Wildlife Photography as Art, Not Documentary



Photography: Gary Melnysyn

Gary’s images show waterfalls and lakes, mountains and geysers but it’s the animals that win most of his attention — birds and stallions, grazing buffalo and wild sheep all turn up in his portfolio. Any location that allows him to photograph bears though will be a favorite, says Gary, and he has a number of choice locations in Yellowstone. His most memorable photographs though, he says, are of the Druid Wolf Pack, a group of wolves that was introduced from Canada in 1996, became the subject of a number of nature movies, and is believed to have died out earlier this year.

Photographing in a place as beautiful as Yellowstone National Park, and shooting subjects as photogenic as bears and wolves, should make life relatively easy for any keen photographer, but Gary distinguishes between photographs that document his trips into the wilderness and images that might be regarded as works of art. The difference, he argues, lies in an understanding of light and composition — and a photographer’s eye.

I always try to look at a scene as if I were going to break out my oil paints and begin creating the scene from my pallet,” says Gary. “Angles, lighting, what pleases the eye. This is the challenge. Anyone can pull the trigger and document where they’ve been. I believe it’s those that see what others might not that create images of art.”

But the art itself isn’t the only way that Gary is making use of his knowledge of nature and wildlife photography. When he’s not shooting, exhibiting or working as a park ranger, Gary teaches. He offers two kinds of classes. His workshops touch on equipment and camera settings, like any photographic workshop, but they focus in particular on the specific challenge of capturing appealing images of wild animals — a specialization that gives him a unique advantage. He also offers individual tutoring, a format which lessens the likelihood that students will feel intimidated by other learners and which allows him to personalize the lessons to suit the student’s needs. He also delivers lectures on wildlife photography, on the North American bear, and on how and where to photograph wildlife. All of those formats provide a way for Gary to continue to earn from his knowledge of both his subject and photography, even during periods when he’s not taking pictures.

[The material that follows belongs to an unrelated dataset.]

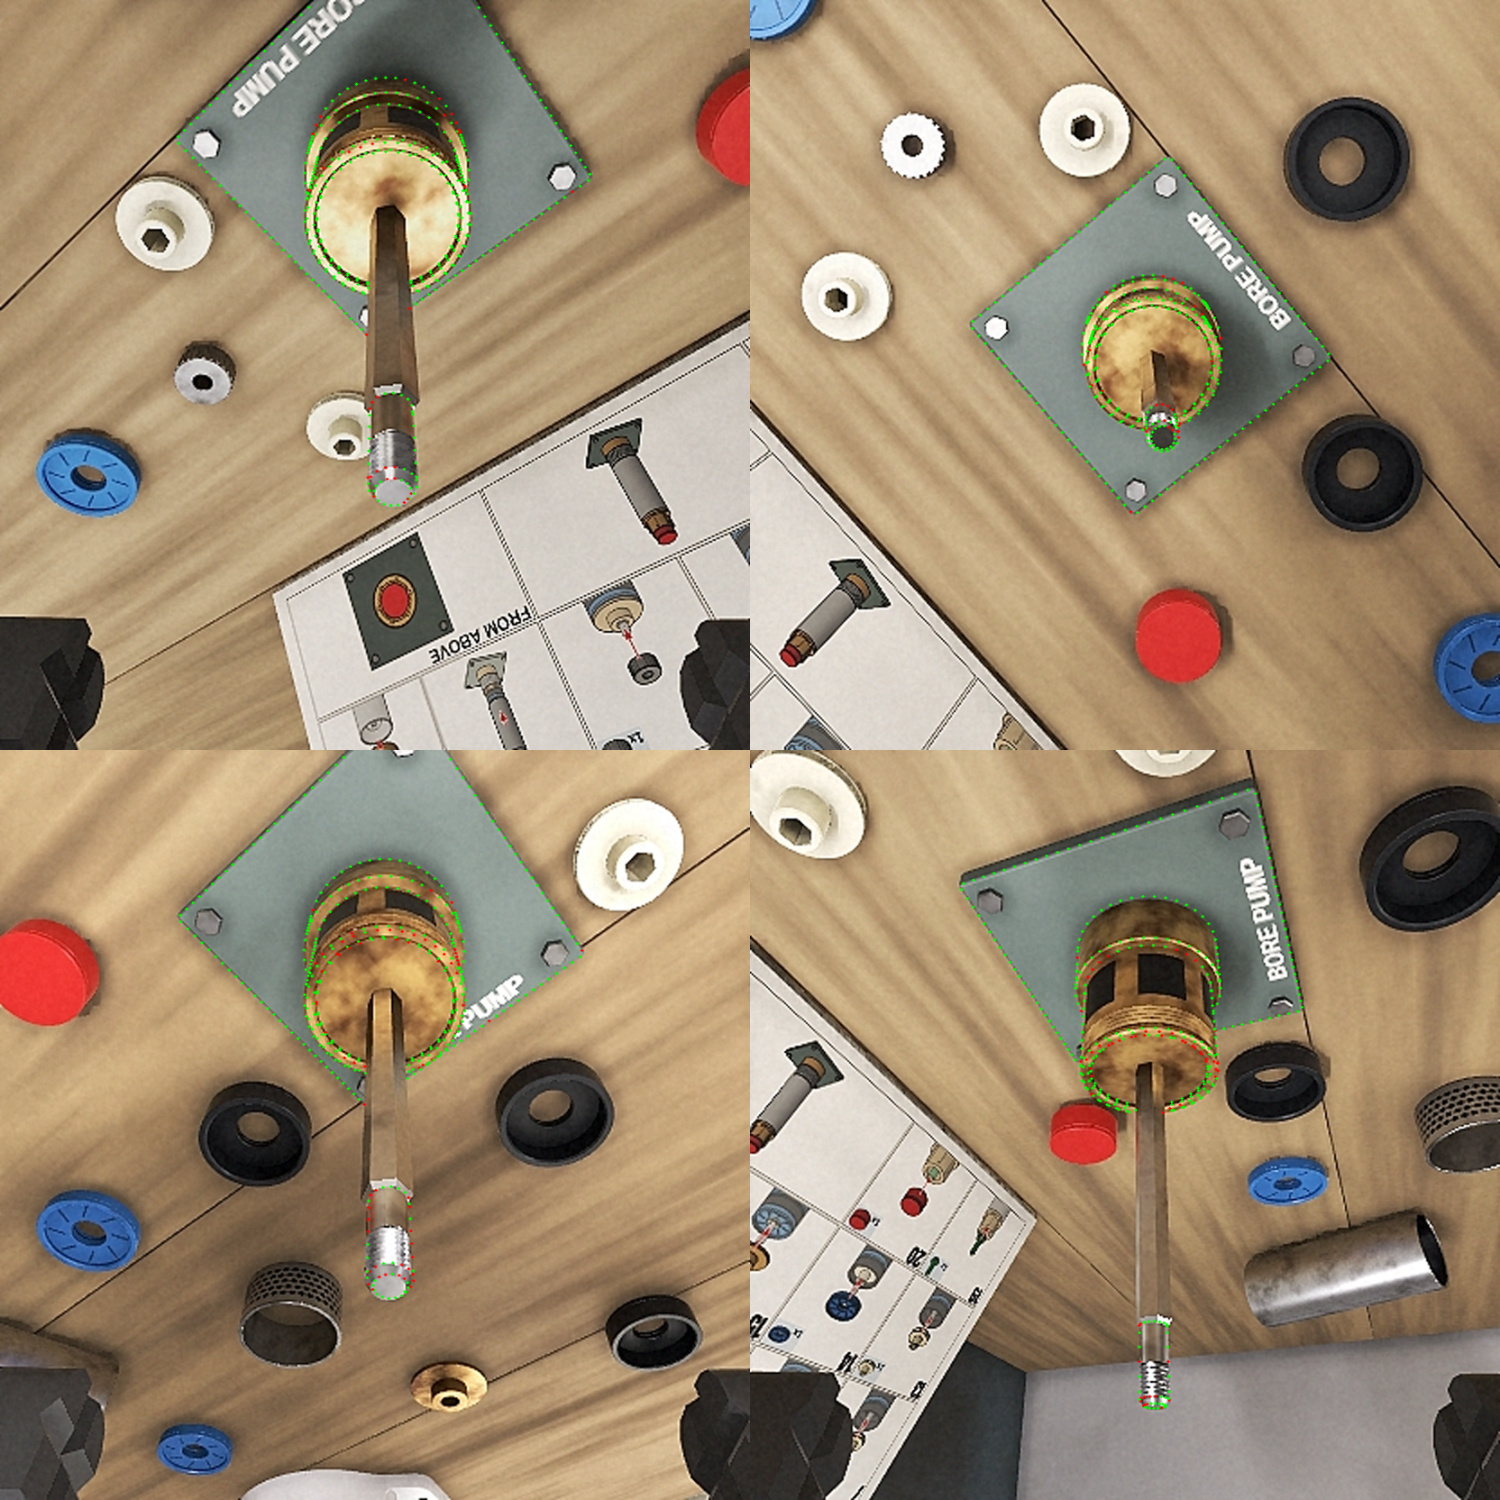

Photography Teachers Needed with Experience and Special Knowledge



Photography: Gary Melnysyn

That may be a strategy that any photographer can follow provided they meet a certain set of conditions. For Gary, the first of those conditions is the time he’s spent in the wilderness photographing wild animals.

“I… can add value based upon my experience in the field,” he says. “I think that you must have that practical experience in the field before you can be a credible instructor.”

The second though is knowledge that can’t be acquired easily any other way. It’s only when you’ve  picked up that information, and can teach something that can’t be learned from a book, that you’re ready to be a photography teacher, he warns.

Teaching and lecturing aren’t for everyone but they do provide some real benefits. Winning commissions and mounting exhibitions can be challenging and unreliable while teaching can provide a stable and reliable revenue stream. Workshops can be mounted during off-periods when access to your main subject is restricted, limiting your ability to shoot new pictures and build your portfolio. And seeing the enthusiasm in the eyes of a student as they understand how to shoot the pictures they’ve always wanted to create can go a long way towards reigniting a tiring sense of passion.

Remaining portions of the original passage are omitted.